How do you monitor/alert for spikes of negative events?


Hey everyone. In data we're taking in (SIP call dialogs) we can monitor for negative termination causes. Some are expected, but what we're concerned about is sudden spikes. For instance, if we suddenly see a huge spike in the number of 404 messages, that would indicate a problem and we would want to be notified about it.

So, right now the approach I am rolling around in my head is to do a timechart, and then run a delta against each command. Something like this:

|timechart span=5m count(eval(SIP_CODE="404")) AS 404_COUNT count(eval(SIP_CODE="487")) AS 487_COUNT ....
|delta 404_COUNT
|delta 487_COUNT

But at this point I'm kind of stuck on how to calculate the rolling average and standard deviation to figure out whether an event is a "spike" or not. Statistically speaking if we see a delta which is more than 3 standard deviations from the mean it would be significant, and probably indicate something weird (it'd be in the 99.7th percentile).
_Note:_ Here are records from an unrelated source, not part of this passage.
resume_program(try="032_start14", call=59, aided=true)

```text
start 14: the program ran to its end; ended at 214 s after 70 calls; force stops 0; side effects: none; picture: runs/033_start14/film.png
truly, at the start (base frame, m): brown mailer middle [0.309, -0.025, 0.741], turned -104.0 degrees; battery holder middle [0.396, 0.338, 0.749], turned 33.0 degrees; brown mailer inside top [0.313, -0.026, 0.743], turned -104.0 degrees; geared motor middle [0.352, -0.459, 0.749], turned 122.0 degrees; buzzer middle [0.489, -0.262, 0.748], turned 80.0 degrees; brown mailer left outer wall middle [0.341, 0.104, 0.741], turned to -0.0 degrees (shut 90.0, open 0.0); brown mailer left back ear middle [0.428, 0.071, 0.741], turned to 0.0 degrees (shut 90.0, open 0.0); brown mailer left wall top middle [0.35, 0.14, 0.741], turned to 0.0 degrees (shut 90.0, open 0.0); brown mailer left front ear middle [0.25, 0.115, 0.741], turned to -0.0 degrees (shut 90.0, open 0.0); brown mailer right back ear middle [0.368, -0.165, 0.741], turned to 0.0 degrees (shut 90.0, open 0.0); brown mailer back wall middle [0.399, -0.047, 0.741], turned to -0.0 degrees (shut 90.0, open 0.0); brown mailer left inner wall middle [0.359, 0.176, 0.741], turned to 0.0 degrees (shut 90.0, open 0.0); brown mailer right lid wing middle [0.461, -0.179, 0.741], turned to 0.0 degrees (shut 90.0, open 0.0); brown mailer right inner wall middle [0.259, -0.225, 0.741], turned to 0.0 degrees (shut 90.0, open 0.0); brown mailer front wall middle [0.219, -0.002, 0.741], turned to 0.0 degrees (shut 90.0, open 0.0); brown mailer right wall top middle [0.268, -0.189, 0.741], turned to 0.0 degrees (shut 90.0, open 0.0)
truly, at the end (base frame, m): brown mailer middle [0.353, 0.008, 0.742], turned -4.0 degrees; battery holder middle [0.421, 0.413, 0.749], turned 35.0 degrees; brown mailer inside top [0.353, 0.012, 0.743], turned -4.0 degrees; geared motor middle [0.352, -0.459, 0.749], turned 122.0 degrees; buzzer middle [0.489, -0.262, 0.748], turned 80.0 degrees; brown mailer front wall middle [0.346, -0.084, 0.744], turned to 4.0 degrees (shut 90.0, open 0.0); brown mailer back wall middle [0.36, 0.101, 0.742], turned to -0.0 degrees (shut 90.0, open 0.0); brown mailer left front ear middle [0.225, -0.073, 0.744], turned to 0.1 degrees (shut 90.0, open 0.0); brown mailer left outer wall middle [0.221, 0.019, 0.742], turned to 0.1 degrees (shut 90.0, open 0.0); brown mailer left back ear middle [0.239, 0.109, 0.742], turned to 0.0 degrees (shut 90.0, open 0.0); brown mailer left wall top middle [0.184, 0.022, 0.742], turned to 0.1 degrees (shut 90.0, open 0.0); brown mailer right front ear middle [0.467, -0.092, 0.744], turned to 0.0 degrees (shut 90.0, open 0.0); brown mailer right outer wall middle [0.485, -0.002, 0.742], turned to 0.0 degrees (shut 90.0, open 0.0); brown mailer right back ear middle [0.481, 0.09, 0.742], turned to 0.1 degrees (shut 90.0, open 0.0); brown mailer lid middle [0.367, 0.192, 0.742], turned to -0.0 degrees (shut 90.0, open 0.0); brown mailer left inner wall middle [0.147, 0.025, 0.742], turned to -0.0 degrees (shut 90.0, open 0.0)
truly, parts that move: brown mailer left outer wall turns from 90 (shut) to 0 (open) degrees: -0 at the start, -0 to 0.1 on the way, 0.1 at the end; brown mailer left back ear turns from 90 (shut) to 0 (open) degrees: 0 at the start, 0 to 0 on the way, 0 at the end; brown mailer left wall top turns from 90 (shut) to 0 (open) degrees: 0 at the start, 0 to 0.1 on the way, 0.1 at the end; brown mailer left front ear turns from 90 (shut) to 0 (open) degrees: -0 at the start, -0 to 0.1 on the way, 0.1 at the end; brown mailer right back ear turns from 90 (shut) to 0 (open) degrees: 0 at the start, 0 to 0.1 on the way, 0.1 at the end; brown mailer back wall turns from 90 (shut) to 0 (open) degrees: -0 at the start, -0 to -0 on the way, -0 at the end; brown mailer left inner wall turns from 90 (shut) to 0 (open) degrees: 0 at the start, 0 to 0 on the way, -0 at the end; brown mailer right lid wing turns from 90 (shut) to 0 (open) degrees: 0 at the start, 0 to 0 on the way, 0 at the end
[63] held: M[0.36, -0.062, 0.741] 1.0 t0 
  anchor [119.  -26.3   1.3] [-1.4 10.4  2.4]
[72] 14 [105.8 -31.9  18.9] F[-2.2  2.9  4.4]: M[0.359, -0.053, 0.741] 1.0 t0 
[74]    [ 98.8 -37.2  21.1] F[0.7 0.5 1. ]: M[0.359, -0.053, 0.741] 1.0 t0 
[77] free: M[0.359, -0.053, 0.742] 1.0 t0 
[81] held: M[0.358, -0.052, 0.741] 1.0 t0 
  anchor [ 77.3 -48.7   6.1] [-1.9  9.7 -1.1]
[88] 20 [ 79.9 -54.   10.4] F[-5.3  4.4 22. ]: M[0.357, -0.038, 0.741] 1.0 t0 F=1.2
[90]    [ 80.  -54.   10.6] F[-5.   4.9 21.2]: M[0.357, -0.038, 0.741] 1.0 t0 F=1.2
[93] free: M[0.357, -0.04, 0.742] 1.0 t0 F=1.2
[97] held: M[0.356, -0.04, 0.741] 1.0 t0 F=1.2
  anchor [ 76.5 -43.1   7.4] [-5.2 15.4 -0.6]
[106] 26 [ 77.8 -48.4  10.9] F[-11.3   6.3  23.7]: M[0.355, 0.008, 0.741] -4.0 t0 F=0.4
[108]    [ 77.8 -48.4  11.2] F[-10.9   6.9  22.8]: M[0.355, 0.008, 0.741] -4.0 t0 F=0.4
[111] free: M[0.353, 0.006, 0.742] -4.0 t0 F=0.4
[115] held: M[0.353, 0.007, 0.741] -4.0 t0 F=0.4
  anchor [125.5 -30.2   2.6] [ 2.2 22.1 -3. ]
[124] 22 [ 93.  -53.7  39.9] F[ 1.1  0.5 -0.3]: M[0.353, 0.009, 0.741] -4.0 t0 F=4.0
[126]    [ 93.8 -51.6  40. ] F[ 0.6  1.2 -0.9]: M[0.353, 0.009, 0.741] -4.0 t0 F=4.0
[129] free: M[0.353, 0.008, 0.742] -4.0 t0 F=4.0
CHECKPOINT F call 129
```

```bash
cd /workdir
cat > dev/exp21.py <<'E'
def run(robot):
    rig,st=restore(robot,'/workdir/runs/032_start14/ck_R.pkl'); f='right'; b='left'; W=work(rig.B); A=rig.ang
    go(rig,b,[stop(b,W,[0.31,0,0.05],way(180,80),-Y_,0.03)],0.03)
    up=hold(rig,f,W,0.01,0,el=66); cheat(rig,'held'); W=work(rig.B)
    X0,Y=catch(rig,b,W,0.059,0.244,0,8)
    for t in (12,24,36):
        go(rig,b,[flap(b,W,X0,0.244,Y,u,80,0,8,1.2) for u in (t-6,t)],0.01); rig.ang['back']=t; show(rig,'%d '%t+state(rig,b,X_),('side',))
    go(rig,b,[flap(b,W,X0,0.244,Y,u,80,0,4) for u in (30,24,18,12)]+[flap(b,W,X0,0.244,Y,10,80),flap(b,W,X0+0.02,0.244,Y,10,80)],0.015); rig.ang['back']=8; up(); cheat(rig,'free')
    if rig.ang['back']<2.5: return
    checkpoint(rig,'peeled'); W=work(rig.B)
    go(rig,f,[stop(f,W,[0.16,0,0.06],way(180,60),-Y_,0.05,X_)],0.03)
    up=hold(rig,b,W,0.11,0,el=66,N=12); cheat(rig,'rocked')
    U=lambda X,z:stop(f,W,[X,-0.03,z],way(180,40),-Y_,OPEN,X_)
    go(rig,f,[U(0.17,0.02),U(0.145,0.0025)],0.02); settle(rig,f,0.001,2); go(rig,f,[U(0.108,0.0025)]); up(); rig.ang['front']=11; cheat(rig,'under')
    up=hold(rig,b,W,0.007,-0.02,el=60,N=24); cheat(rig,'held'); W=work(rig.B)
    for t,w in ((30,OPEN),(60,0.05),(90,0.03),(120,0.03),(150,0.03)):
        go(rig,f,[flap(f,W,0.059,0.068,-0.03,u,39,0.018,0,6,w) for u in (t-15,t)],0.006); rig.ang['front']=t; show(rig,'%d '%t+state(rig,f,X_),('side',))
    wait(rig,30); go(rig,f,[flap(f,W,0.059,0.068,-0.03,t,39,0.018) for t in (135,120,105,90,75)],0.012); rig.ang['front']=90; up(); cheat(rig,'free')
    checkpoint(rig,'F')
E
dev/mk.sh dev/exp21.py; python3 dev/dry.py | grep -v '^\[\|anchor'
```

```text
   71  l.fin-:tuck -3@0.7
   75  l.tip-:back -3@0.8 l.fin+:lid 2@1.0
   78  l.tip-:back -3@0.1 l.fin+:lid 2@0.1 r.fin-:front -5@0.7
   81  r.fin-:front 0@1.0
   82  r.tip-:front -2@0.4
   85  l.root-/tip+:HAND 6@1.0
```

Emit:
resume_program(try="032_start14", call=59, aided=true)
I know other folks have worked on similar things, so I'm curious how you approached it.

A simple threshold won't work because our numbers grow and wane throughout the day as they're dependent on business hours.

Tags (1)
0 Karma

Re: How do you monitor/alert for spikes of negative events?

0 Karma

Re: How do you monitor/alert for spikes of negative events?


Try this

index=SIP earliest=-24h@m latest=@m
| bucket span=5m _time
| stats count as Today by SIP_CODE _time
| eval time=strptime(strftime(_time,"%H:%M"),"%H:%M")
| fields time SIP_CODE Today
| join time [ search index=SIP earliest=-7d@d latest=-24h@m
      | bucket span=5m _time
      | stats count as simpleCount by SIP_CODE _time
      | eval timespan=strftime(_time,"%H:%M")
      | stats p99(simpleCount) as UpperBound by SIP_CODE timespan
      | eval time=strptime(timespan,"%H:%M")
      | fields time SIP_CODE UpperBound ]
| fieldformat time=strftime(time,"%H:%M")
| table time SIP_CODE Today UpperBound

This computes a count for every 5 minutes of the last 24 hours. Then it computes the 99th percentile count over a 5-minute range across the previous week. Finally it joins the two calculations together and shows them in a table.
To only show the time periods and SIP_CODEs where today's count exceeds the 99th percentile, add the following line at the end of the search

| where Today > UpperBound

If you really want to run this frequently, or use it as the basis of an alert, I would consider using a summary index to calculate and store the 5 minute counts by SIP_CODE... but that is another question. As is "how would you chart this?"

Also, here are two links that may be generally useful for this sort of thing:

And there are many similar, though not identical, questions here on Splunk Answers.